Тогда отец, рассвирепевший до последней степени, подскочил к Карюшке и ударил ее с размаху рукояткой по лбу. Лошадь шарахнулась в сторону, выскочив из постромок, и задрожала всем телом.

– Гони! – ревел отец.

Я бил лошадь, отец бил меня, и все мы тряслись.

Схватив обеими руками вилы, отец обернул их рожками вперед и, выпучив глаза, как исступленный, всадил их в спину лошади.

Карюшка заржала, опускаясь на зад, как садится собака, и оскалила зубы. Я кувырком полетел на землю.

– А-а-а!.. – захрипел отец, выдергивая вилы и опускаясь рядом с лошадью.

– Батюшки мои, что я наделал? – сказал он через минуту и схватился за голову.

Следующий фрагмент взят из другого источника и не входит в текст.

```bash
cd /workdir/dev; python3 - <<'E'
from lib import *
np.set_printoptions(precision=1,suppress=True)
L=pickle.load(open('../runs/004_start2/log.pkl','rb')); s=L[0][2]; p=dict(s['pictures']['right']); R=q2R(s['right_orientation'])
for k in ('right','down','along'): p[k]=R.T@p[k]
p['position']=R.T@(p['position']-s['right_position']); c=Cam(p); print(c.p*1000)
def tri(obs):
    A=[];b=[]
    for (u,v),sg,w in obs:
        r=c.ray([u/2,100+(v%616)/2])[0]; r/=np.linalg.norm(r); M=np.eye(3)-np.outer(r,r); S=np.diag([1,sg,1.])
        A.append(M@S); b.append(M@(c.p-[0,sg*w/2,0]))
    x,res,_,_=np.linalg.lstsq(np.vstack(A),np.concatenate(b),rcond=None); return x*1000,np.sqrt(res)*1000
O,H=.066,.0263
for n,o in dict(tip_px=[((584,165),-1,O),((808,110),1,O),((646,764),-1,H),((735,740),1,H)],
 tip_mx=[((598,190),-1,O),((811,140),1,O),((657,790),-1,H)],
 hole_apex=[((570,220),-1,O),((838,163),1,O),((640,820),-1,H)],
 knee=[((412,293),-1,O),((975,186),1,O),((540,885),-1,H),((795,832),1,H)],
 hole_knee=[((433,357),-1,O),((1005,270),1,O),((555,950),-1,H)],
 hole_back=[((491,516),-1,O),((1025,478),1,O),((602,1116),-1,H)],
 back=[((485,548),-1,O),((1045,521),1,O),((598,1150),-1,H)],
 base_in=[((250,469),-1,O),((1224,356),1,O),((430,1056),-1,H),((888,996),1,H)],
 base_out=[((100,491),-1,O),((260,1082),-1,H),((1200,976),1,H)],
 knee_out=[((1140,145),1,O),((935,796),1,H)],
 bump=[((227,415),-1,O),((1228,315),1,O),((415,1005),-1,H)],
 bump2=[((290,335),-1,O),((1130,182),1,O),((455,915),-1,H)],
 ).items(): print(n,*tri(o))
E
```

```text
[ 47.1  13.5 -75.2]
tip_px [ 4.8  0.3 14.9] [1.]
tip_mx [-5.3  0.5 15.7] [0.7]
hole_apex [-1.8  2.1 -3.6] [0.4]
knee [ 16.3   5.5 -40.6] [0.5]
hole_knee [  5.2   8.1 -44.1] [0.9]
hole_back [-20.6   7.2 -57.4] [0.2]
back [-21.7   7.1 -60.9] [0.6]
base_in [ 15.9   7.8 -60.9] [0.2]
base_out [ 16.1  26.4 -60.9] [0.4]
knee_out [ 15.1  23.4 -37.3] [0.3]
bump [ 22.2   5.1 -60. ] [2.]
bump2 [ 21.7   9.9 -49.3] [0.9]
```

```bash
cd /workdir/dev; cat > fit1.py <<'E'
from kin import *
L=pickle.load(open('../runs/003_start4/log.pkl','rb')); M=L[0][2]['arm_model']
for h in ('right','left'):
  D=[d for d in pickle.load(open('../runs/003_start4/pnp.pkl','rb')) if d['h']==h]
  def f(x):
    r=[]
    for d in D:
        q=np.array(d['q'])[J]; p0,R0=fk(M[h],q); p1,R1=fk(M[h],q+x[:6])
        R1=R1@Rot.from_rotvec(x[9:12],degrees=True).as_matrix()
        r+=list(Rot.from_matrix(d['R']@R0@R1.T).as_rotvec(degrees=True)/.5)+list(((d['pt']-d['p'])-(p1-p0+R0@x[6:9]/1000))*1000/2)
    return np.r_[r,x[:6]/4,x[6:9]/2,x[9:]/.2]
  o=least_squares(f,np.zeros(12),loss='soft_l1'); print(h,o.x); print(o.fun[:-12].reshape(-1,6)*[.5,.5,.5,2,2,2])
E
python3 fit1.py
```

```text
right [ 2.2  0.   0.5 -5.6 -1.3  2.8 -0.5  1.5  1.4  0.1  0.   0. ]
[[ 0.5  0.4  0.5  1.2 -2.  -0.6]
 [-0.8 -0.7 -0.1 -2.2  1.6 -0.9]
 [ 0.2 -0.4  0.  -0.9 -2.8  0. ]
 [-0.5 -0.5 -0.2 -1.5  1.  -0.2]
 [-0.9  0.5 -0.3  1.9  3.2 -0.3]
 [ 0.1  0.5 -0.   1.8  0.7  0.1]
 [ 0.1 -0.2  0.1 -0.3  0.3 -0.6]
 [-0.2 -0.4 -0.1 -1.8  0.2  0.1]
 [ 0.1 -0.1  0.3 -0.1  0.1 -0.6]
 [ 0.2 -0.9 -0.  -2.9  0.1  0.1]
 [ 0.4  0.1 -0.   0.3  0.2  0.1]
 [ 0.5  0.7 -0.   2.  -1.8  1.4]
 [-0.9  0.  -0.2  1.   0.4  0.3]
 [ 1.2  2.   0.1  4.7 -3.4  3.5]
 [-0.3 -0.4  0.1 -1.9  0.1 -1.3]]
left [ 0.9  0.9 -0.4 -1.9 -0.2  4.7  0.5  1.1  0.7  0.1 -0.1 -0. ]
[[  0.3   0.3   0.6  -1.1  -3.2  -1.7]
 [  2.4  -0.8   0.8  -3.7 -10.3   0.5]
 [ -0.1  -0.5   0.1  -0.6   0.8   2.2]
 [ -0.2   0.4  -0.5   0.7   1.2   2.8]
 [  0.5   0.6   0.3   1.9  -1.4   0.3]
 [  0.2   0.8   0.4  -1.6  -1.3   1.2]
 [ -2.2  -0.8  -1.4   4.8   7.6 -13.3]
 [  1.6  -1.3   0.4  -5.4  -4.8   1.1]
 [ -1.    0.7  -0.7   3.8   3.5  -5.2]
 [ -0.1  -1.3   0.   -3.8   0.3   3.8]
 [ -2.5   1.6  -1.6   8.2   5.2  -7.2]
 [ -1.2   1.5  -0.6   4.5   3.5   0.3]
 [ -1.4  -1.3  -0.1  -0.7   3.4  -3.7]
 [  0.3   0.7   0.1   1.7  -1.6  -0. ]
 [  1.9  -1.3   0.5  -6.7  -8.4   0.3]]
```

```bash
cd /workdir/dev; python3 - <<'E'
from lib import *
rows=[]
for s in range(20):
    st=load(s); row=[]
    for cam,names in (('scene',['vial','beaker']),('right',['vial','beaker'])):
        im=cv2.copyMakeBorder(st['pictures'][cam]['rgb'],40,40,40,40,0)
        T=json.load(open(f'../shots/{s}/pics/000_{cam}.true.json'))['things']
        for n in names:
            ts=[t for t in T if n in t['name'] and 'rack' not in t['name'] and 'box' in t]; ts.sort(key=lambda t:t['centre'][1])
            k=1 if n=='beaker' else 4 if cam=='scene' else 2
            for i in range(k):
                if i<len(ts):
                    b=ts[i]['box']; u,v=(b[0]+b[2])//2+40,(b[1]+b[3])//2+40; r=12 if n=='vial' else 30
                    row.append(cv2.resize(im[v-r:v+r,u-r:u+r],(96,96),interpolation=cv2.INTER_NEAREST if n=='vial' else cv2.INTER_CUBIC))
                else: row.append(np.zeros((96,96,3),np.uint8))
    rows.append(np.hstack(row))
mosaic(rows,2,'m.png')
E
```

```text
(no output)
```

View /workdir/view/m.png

– Что я наде-елал!.. – повторял он. – Ваньтя, что я наде-елал?.. – и стал рвать на себе волосы. – Старый дурак!

VII

Осенью, перед Покровом, я сказал матери:

– Все ребята собираются в училище, надо и мне идти.

– Что же, ступай, – ответила она. – Не мал ли ты?

Я ответил:

– Ничего, пойду: есть которые меньше меня.

– Вот тебя там вышколят, – постращала сестра. – Учитель-то, сказывают, сердитый: как чуть что – так розгами.

– А ты как же хочешь: на то и ученье! Читать, девка, штука не легкая.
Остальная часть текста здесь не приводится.